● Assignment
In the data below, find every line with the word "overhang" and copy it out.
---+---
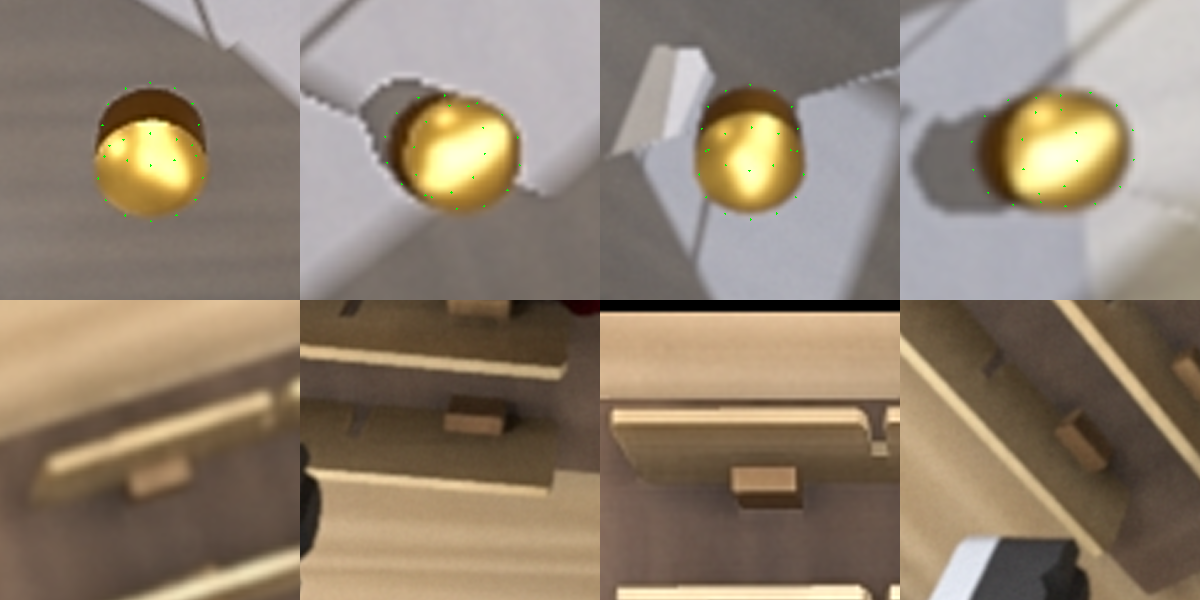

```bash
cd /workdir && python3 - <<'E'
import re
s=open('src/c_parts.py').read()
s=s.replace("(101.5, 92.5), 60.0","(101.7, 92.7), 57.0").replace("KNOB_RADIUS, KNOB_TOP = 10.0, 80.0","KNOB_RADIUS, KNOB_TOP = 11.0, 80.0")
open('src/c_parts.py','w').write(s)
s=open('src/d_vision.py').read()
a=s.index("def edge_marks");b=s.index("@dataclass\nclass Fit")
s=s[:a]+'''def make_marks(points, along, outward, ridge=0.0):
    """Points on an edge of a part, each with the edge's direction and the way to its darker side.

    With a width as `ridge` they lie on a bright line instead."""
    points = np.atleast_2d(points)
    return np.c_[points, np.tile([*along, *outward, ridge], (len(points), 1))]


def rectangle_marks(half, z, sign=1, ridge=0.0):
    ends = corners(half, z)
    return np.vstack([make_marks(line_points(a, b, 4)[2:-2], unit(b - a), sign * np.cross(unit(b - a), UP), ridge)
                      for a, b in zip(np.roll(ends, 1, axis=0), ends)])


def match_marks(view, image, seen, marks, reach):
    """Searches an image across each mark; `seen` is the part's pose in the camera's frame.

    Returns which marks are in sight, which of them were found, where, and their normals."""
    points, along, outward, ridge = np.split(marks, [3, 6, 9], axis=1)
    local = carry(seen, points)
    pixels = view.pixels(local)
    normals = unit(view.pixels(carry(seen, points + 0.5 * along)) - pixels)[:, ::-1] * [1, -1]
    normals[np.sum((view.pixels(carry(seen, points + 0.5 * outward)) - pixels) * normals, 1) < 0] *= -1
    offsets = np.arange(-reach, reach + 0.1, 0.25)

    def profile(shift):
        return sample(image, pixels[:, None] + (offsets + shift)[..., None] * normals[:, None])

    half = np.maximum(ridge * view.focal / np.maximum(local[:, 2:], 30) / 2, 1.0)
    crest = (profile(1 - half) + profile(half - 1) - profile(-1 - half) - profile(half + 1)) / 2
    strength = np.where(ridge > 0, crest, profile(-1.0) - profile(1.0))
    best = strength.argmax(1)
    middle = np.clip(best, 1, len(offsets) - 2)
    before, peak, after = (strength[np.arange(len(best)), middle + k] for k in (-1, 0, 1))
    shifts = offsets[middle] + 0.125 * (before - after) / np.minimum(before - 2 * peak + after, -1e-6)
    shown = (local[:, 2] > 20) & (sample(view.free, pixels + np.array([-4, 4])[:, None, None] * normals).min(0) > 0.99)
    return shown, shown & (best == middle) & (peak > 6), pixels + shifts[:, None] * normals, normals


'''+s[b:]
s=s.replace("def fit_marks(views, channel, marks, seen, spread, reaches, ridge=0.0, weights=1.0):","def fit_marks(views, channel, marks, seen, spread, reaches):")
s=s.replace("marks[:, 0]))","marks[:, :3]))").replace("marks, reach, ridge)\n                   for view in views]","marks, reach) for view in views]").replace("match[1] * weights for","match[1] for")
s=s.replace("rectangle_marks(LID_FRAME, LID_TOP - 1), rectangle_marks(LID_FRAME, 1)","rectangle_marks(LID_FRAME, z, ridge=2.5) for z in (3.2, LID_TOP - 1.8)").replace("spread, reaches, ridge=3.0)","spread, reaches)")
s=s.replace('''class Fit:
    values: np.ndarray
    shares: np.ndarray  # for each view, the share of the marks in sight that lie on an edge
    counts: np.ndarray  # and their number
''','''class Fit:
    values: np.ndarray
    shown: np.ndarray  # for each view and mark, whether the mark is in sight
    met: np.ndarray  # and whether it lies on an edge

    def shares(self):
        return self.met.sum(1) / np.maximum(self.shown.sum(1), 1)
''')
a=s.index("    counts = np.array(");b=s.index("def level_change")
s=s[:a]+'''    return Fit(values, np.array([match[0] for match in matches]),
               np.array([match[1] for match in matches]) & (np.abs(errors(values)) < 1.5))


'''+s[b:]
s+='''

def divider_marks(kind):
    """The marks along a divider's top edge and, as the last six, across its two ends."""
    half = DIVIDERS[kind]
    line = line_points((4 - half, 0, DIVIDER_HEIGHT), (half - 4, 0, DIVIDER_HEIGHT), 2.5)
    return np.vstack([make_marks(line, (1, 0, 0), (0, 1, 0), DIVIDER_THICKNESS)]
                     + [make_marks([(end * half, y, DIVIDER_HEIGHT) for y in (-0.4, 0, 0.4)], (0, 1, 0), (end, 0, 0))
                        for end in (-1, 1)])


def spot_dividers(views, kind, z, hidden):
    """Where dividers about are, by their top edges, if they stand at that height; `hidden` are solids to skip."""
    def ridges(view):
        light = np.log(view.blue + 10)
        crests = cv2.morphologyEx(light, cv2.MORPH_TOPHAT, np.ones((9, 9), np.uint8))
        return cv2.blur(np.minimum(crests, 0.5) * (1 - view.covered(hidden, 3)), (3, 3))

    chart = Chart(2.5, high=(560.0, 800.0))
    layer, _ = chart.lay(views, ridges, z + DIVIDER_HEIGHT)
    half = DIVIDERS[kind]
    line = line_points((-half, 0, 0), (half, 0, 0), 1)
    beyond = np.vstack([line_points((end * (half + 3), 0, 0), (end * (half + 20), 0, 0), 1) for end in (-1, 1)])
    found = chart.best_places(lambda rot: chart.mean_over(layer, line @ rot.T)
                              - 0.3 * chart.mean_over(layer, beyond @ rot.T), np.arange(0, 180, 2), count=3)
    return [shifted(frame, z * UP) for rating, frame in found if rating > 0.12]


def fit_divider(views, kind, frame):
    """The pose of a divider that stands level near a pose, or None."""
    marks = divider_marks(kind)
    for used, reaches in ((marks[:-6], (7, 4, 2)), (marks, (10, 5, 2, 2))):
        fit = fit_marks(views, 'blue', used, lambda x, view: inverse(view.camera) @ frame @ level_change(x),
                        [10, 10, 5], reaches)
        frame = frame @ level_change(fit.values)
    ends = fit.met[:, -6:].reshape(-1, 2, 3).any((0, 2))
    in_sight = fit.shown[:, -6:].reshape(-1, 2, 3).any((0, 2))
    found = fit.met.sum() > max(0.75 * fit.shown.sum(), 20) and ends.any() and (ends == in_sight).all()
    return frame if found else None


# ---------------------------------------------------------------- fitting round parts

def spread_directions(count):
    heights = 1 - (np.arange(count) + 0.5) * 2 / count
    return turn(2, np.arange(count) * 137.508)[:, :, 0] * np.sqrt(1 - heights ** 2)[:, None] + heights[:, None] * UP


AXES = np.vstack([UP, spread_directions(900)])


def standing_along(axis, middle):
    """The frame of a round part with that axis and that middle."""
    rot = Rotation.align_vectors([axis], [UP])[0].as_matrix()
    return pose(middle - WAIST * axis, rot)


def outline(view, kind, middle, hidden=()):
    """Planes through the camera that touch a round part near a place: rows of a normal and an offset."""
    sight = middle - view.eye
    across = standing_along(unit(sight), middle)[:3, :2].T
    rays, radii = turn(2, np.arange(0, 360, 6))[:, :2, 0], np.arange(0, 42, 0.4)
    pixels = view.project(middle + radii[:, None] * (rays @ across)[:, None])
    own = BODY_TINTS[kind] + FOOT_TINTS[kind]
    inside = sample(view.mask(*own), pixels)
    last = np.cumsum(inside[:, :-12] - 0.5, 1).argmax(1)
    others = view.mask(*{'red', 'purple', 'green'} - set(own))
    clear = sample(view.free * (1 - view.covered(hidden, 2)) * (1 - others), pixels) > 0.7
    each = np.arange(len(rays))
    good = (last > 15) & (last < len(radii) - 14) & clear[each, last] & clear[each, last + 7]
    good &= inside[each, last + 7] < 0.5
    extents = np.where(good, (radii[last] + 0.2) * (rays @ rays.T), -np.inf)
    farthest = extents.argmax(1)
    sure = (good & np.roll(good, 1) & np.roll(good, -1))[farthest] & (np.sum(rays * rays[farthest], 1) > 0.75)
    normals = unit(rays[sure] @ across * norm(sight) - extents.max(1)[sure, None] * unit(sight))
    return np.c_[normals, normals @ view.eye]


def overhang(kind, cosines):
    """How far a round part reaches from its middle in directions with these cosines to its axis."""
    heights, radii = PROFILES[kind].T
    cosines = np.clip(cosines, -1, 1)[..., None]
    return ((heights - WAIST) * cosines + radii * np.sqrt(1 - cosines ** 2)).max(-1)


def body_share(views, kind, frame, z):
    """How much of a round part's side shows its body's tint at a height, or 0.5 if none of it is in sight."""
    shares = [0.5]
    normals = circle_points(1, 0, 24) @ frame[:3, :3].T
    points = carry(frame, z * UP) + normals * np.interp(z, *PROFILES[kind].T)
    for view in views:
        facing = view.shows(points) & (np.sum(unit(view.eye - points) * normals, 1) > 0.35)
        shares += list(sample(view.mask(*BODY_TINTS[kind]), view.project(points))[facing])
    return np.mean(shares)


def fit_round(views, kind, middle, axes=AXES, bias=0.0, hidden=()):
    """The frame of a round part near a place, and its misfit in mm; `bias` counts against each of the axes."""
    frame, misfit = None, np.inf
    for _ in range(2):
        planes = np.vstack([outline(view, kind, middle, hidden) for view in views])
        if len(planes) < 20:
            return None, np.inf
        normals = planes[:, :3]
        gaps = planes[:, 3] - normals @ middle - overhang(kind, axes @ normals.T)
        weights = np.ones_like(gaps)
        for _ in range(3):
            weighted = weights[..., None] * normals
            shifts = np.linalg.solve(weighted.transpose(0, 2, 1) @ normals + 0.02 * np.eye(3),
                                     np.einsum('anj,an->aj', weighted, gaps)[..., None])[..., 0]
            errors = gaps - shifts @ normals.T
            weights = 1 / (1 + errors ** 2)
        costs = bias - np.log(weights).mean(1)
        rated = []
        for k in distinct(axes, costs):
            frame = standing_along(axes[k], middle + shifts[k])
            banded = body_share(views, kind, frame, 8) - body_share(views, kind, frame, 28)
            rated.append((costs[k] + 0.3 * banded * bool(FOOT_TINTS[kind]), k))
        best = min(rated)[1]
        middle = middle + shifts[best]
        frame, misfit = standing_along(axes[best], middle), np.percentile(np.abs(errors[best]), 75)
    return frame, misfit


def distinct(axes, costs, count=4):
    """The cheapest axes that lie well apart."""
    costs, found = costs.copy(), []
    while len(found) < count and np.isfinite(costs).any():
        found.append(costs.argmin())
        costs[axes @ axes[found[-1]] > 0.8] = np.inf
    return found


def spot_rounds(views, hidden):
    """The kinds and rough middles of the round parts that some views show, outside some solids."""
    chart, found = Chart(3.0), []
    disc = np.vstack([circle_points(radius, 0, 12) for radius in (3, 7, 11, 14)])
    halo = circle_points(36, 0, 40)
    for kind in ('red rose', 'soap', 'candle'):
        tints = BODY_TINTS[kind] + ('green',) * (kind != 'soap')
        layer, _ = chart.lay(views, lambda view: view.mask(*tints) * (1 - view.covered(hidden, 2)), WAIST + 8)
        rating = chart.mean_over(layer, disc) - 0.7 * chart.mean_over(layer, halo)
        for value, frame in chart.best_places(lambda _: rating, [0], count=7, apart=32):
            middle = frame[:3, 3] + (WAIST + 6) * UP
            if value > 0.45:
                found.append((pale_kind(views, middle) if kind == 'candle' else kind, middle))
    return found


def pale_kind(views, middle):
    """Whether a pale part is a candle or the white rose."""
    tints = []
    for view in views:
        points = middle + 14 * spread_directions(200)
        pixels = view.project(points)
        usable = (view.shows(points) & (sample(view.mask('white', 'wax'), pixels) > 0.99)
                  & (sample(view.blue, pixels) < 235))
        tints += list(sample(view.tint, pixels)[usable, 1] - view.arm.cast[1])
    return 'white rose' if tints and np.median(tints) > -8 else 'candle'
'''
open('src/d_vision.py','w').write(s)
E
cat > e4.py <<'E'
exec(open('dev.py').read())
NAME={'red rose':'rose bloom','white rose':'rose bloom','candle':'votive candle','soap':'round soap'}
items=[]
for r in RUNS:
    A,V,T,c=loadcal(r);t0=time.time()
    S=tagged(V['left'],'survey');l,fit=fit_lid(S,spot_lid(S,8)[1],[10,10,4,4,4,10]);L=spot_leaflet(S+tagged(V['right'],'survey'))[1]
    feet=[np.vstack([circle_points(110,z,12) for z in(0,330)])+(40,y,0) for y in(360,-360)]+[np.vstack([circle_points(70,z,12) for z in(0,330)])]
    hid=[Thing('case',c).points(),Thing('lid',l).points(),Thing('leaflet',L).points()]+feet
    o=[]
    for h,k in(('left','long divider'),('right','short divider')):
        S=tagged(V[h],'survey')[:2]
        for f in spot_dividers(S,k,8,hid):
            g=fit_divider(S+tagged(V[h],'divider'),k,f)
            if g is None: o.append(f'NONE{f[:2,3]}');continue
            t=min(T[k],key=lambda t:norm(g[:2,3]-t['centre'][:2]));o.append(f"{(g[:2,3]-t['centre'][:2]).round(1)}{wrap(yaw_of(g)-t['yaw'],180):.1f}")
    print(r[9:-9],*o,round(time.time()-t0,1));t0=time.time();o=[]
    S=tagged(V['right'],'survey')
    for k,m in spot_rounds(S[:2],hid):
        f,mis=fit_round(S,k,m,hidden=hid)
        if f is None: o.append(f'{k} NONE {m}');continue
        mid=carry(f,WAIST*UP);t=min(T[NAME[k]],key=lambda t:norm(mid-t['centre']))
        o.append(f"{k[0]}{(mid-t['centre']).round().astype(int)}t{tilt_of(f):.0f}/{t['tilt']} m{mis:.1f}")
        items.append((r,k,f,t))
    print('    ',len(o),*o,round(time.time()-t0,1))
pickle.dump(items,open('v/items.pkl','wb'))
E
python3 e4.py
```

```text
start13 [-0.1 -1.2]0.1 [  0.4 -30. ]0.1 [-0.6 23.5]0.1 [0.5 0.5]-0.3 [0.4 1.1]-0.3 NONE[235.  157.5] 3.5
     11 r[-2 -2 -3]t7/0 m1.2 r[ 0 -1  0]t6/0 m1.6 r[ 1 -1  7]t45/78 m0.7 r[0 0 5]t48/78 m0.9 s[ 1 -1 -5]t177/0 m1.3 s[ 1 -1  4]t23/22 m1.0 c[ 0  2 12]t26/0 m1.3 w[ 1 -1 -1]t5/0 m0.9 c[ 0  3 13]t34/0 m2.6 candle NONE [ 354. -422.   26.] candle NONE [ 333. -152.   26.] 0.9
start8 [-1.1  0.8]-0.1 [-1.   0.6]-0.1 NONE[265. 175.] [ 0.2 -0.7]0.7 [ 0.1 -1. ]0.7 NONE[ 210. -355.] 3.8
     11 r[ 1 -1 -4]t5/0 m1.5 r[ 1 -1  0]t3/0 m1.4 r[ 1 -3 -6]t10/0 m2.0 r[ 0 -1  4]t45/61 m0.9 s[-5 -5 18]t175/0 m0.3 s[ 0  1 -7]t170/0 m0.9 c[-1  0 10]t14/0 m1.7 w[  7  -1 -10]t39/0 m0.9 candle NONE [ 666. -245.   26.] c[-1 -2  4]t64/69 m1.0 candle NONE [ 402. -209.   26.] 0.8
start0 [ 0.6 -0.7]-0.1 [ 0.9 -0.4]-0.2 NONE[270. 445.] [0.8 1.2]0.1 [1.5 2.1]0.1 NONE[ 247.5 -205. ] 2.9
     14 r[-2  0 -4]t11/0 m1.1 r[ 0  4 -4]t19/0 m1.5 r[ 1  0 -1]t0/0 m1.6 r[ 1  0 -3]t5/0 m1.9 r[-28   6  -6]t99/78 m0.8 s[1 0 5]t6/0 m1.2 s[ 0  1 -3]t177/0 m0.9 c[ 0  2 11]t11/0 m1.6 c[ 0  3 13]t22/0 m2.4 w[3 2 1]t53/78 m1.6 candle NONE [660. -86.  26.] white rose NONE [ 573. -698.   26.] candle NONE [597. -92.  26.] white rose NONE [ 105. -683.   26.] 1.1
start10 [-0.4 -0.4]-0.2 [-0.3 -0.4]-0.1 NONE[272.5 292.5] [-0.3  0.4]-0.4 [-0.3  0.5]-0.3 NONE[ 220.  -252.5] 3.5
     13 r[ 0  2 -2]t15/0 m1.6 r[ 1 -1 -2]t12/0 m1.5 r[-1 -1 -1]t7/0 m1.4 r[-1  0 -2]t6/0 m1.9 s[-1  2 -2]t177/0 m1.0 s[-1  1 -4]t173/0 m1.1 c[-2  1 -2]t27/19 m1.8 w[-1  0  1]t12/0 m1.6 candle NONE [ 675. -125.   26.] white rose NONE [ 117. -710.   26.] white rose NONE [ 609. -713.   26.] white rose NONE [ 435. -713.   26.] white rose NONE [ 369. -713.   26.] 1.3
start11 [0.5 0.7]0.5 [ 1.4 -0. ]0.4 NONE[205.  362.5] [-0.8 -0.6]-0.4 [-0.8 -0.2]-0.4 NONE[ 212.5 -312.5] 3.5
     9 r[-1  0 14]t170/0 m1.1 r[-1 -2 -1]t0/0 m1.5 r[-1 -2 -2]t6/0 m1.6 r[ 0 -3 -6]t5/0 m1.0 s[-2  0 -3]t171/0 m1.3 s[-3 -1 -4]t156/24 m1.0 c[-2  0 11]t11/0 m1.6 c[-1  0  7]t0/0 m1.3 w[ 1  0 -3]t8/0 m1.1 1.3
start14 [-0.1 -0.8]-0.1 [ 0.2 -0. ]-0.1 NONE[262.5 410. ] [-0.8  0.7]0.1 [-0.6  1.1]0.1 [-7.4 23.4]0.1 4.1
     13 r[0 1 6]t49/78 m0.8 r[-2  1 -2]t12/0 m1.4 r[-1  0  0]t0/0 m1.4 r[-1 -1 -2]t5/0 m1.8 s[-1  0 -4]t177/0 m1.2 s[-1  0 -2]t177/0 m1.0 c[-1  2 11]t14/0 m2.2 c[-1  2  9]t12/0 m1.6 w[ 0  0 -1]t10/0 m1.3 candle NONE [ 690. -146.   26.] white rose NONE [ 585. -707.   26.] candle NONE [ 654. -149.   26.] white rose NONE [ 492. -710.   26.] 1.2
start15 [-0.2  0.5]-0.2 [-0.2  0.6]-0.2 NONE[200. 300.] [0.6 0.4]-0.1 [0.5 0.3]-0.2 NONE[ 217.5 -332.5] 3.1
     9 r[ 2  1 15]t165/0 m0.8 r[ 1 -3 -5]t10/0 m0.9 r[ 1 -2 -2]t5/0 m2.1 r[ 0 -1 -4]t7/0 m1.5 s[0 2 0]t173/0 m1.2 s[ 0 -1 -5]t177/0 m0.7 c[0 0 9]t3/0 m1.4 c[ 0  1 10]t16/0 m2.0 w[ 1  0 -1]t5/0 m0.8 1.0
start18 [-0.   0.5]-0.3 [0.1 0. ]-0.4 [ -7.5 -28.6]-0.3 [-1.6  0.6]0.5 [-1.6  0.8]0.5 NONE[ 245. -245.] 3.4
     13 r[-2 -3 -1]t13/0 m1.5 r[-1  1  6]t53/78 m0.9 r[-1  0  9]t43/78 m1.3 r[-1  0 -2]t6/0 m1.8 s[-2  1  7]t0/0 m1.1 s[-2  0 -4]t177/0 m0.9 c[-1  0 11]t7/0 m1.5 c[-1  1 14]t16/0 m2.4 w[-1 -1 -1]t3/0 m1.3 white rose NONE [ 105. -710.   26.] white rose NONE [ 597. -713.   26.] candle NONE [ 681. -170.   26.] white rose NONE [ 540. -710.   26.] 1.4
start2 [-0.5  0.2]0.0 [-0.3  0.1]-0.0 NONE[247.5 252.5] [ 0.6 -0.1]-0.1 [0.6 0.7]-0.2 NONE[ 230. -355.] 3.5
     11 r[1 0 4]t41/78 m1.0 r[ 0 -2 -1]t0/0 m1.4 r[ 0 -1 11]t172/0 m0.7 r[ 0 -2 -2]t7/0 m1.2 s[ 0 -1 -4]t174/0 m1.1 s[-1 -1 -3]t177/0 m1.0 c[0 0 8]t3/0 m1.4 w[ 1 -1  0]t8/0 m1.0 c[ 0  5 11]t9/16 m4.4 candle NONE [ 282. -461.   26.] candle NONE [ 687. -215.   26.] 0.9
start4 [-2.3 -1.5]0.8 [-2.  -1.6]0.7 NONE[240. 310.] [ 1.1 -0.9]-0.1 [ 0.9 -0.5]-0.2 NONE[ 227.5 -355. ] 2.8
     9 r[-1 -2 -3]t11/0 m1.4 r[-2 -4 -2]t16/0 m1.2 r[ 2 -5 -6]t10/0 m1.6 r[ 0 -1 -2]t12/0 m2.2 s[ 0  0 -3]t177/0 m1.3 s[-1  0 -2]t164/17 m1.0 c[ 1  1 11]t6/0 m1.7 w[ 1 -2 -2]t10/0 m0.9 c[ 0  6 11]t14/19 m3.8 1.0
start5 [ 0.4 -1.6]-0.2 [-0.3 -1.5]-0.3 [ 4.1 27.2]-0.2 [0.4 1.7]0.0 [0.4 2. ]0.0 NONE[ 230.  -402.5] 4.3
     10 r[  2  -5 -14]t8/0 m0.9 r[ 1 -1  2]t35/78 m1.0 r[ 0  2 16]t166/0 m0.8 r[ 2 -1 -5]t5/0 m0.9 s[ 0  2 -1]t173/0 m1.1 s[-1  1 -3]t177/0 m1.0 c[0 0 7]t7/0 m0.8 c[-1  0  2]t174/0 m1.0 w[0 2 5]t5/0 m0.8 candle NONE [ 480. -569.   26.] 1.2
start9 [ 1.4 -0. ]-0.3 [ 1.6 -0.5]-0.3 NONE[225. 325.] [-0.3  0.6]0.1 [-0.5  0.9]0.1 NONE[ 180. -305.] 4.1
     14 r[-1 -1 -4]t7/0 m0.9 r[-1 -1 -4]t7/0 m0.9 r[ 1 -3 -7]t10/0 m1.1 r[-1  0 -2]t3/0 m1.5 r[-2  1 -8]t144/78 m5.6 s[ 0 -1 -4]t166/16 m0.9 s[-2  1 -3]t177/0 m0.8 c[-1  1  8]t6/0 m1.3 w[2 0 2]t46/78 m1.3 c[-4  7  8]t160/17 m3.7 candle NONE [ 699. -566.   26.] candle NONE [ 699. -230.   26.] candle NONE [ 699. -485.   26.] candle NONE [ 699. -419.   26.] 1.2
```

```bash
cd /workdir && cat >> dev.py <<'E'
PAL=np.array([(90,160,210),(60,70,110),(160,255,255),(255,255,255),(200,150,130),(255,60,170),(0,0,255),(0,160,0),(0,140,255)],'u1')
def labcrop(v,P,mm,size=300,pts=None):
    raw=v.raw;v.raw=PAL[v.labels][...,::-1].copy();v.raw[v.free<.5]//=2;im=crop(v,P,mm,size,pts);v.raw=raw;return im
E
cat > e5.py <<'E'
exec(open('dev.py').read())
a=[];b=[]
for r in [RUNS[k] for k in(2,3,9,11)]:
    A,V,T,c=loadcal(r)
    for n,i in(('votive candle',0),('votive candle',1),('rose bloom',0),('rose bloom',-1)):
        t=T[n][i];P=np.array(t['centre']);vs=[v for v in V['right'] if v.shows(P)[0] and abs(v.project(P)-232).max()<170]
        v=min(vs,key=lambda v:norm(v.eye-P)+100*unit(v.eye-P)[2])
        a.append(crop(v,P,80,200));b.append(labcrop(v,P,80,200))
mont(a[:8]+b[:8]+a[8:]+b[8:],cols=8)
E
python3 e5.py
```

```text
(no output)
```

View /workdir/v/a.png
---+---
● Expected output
def overhang(kind, cosines):
        gaps = planes[:, 3] - normals @ middle - overhang(kind, axes @ normals.T)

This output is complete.